El Acecho de Dios



                                                                                 EL ACECHO DE DIOS






1
La pesada sombra del águila se posaba sobre aquel profesor las veces que pasaba frente a la casa amarilla y veía a la niña, como a una semilla de mujer germinando entre la tierra húmeda del jardín. Hija única de una pareja joven, vecina del acucioso observador y su esposa, quienes vivían en una urbanización de casas idénticas. Sin embargo, ambos matrimonios apenas se conocían. Sólo se encontraban en las tensas reuniones del condominio y cuando se topaban por casualidad un mezquino saludo los hacía sonreír de manera forzada. La realidad para aquellas familias era un roce eventual sin posibilidad de encuentros más profundos. Además, la necesidad de conocerse todavía no se había instalado en ninguna de ellas. Un interés ajeno sustraía, de ese vecindario, la propiciadora familiaridad. En esa urbanización, sus habitantes se trataban como un estorbo en el camino. Sabían que convivir con la gente era exponerse a la insidiosa fantasía y a la especulación del chisme. Un horror que pocos lograban paliar una vez desatadas las lenguas. El teléfono o el celular se blandían como el instrumento perfecto para asesinar con palabras a los otros. El crimen cotidiano que la vergüenza en vela se negaba a expiar.

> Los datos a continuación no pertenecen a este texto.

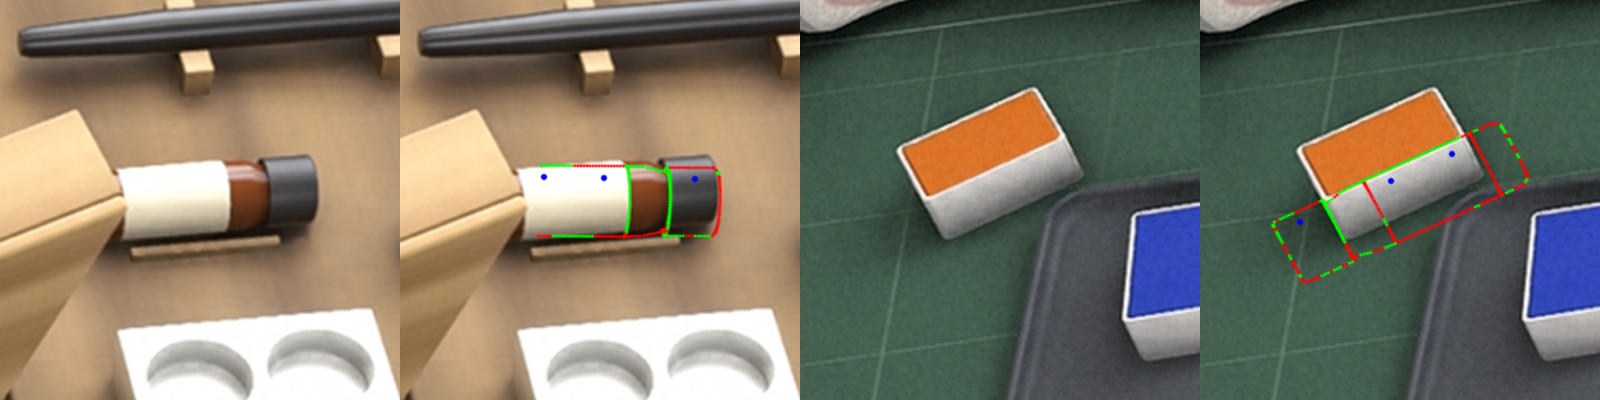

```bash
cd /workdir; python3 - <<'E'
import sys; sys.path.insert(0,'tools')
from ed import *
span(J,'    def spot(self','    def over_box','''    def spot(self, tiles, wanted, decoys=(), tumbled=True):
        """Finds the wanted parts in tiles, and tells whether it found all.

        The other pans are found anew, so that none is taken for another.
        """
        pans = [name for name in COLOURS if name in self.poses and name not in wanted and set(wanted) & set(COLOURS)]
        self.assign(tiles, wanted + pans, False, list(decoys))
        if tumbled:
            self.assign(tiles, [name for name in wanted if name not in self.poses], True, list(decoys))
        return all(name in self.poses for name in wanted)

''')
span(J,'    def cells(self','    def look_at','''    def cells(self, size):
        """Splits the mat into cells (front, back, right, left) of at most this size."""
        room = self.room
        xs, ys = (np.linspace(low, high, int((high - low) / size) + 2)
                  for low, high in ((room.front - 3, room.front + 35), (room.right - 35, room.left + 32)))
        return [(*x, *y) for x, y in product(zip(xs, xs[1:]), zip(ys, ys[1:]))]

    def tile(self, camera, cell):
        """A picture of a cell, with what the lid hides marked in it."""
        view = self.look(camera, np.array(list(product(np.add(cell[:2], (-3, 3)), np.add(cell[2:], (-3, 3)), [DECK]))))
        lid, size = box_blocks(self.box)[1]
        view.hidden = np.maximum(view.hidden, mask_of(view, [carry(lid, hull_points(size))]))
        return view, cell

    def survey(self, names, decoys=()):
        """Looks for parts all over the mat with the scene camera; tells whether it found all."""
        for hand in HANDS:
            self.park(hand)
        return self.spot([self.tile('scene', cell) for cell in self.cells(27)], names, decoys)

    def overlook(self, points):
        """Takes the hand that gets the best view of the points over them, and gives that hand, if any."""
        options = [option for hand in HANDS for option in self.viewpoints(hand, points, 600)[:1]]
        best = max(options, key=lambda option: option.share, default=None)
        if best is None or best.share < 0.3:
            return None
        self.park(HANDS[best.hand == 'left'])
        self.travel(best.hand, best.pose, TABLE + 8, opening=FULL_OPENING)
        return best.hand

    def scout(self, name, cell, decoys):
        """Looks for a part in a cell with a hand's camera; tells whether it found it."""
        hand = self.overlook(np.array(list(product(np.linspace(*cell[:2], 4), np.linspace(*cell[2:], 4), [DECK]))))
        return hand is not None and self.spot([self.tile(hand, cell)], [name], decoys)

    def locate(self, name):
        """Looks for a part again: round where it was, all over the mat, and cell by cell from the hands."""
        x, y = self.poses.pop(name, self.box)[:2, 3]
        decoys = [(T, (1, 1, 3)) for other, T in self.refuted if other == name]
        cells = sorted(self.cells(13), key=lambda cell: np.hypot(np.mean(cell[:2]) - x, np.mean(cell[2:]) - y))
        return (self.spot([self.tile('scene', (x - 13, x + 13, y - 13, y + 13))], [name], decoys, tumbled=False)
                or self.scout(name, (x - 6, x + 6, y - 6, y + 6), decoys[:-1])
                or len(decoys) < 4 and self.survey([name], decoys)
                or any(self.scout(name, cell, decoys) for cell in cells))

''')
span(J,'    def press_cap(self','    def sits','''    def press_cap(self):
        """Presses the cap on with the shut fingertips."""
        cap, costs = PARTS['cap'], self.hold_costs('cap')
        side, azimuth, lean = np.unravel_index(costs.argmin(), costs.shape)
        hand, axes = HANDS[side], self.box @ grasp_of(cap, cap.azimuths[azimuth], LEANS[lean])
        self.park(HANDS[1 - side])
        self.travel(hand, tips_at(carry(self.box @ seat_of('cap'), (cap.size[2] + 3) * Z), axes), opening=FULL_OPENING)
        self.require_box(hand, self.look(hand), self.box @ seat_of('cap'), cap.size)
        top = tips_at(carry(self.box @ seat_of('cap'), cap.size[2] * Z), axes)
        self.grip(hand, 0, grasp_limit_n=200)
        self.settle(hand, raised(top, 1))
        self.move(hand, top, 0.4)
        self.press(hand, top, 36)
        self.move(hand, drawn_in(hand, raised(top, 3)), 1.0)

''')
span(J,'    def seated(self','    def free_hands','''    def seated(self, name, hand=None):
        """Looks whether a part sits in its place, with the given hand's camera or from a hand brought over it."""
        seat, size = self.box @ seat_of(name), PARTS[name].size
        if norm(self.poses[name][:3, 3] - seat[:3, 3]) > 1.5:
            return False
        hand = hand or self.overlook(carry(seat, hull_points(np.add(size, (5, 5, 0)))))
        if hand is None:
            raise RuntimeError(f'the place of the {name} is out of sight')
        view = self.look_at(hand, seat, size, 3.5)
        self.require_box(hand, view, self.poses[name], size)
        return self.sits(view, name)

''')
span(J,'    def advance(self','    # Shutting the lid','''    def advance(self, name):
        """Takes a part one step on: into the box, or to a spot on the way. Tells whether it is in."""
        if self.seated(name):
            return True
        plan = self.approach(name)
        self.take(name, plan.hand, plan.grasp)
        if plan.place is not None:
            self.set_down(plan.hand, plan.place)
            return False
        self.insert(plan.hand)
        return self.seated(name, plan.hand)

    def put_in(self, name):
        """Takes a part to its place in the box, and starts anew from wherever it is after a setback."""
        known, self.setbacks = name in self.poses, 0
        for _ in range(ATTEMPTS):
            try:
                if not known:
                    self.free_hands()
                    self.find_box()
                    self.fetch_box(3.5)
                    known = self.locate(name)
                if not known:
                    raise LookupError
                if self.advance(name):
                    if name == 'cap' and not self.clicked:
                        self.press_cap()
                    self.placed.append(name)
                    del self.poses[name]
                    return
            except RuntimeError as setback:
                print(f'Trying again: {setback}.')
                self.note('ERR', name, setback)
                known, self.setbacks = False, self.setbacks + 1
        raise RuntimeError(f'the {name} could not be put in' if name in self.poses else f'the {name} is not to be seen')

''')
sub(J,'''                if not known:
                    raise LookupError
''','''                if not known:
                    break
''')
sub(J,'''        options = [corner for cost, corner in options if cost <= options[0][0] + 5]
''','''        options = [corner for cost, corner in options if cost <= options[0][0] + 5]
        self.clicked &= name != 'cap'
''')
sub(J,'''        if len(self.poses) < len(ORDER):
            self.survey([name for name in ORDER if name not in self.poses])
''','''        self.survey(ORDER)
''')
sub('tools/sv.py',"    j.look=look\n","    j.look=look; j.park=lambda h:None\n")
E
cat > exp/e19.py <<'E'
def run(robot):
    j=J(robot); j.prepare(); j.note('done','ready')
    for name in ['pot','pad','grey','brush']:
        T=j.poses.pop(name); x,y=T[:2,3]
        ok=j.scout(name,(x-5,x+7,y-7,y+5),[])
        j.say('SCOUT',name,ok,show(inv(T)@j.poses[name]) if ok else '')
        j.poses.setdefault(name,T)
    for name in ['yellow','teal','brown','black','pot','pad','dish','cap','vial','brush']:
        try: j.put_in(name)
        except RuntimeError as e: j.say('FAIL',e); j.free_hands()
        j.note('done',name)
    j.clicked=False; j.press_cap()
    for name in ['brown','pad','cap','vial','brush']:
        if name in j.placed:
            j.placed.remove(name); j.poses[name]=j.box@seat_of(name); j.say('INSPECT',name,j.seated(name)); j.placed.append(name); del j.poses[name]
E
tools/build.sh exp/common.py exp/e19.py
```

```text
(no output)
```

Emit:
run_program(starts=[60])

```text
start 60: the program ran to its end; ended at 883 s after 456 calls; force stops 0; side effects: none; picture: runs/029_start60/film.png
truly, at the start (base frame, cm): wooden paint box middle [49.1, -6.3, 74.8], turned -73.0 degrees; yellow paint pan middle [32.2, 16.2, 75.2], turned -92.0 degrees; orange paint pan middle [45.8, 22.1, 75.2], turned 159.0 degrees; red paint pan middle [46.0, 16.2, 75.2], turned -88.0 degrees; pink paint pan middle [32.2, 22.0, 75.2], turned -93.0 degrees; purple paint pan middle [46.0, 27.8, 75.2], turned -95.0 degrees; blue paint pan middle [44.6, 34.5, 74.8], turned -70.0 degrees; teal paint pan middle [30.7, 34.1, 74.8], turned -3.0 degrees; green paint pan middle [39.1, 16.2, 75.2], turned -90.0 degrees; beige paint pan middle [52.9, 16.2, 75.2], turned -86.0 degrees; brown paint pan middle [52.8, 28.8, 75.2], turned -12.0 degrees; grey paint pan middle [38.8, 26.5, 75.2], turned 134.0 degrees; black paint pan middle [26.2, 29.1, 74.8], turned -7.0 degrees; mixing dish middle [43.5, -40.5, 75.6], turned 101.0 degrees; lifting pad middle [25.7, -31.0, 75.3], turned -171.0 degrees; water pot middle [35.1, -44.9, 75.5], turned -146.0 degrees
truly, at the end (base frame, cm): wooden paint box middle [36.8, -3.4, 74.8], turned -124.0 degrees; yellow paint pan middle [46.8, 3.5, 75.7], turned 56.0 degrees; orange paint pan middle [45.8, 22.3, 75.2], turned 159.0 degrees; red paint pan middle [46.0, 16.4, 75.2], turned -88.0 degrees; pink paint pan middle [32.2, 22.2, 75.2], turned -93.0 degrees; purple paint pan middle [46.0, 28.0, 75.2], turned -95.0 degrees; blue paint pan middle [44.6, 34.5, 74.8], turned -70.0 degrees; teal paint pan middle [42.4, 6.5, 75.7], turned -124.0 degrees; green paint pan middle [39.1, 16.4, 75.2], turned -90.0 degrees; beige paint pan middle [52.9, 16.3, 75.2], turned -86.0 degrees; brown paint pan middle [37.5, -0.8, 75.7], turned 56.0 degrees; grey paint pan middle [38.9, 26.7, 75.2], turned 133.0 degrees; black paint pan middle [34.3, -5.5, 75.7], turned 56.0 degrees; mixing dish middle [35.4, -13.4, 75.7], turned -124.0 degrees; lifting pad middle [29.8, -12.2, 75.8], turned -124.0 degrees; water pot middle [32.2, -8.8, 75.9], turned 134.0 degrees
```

Esa mañana el profesor universitario logró ver a la niña con marcada diferencia, desvinculada de las anteriores miradas que había tenido para con ella. Esta vez la distancia o el destino lo aposentaron en un mirador singular. Los binoculares guardados con celo no le hubiesen sido suficiente para alcanzar a ver, en el marco del asombro y la nitidez, lo nuevo y especial inaugurándose frente a sus ojos. La niña de cabellos dorados parecía estar desnuda en los predios del paraíso, con sus pies diminutos y lozanos, hundiéndose lenta y feliz en el barro de una noche lluviosa. Un arcoíris resaltaba su predestinada existencia, mientras el último velo de la neblina con la cual se despide la aurora, la abandonaba al poder del cautivado observador.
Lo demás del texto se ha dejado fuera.